Kończąc studia (kierunek nauczycielski i trenerski w narciarstwie) przeczuwałem, że skieruję się do trochę innej roli niż wskazują to moje dyplomy i zostanę instruktorem narciarskim. Wystarczyły po studiach 3 miesiące pracy w klubie, który działał już na warunkach wolnorynkowych, abym uzmysłowił sobie, że praca z młodzieżą przy obecnych możliwościach infrastrukturalnych i organizacyjnych mija się z celem. 

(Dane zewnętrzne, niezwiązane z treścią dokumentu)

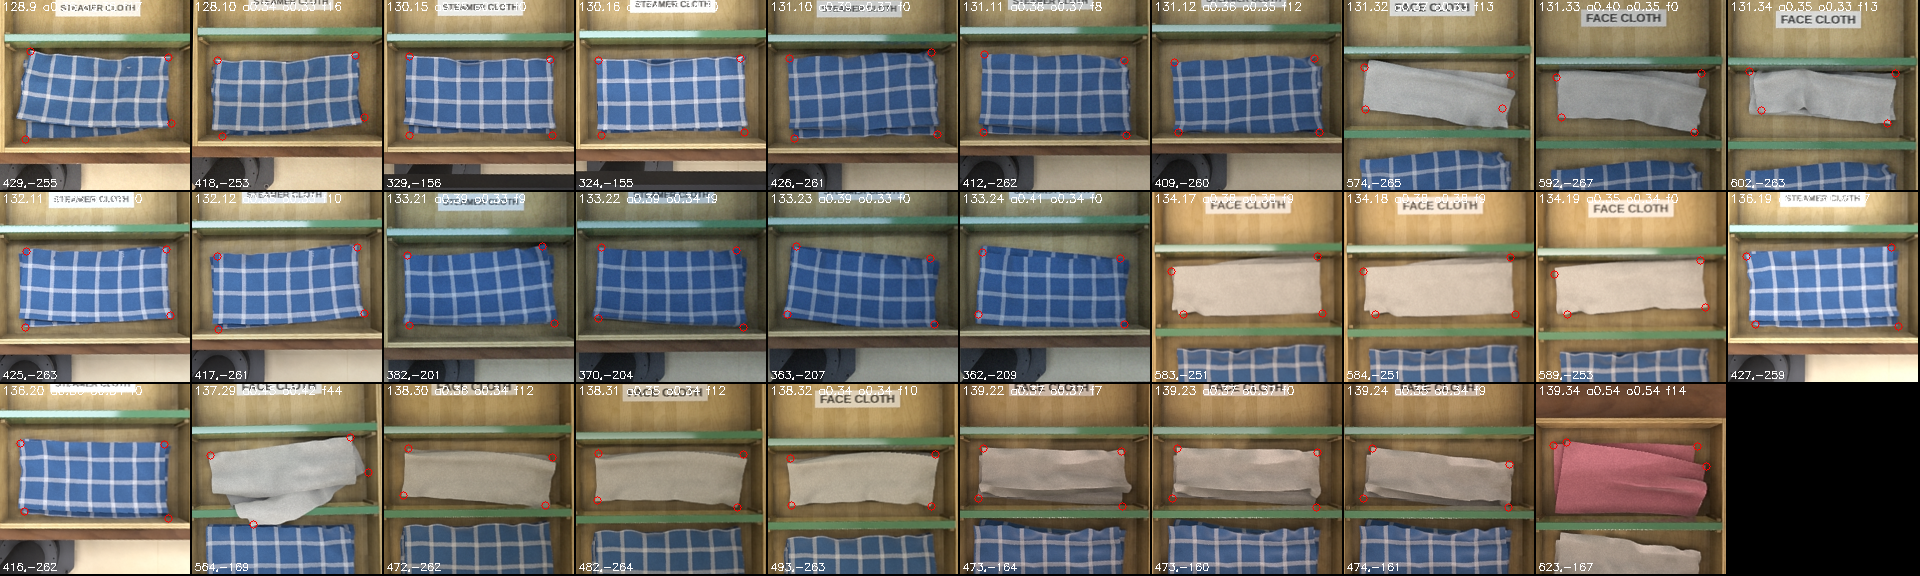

W taki oto sposób zacząłem szkolić amatorów białego szaleństwa. Najpierw lekcje od podstaw, później – po zdobyciu uprawnień Instruktora Wykładowcy – zacząłem organizować kursy na stopnie instruktorskie, kursy jazdy sportowej i wyjazdy zagraniczne. 

Przede mną stanął narciarz świadomy swoich niedoskonałości, możliwości i mniejszych umiejętności, ale taki, który chce swój czas i pieniądze z radością poświęcić na swoją pasję. Zdjęta została ze mnie presja wyniku, odpowiedzialności za kontuzje i urazy, lecz praca dała mi pełną radość i świadomość, że ci ludzie będą lepszymi narciarzami, choćby i nie mistrzami. Nawiązałem przyjaźnie i każdemu chciałbym życzyć, aby do pracy przychodził z taka frajdą.

Dzisiaj narciarska młodzież bardzo wcześnie kończy zawodnicze kariery. Z setek dzieci w wieku 7-8 lat i nastolatków zostaje garstka… W tym wieku są już świadomi, że takie narciarstwo, jakie możliwe jest w naszym kraju, nie ma sensu. Najgorsze, że często zabija to miłość do tego pięknego sportu i młodzież ta do narciarstwa jako amator czy instruktor już nie wraca.

Autor jest Instruktorem Wykładowcą PZN i trenerem narciarstwa alpejskiego.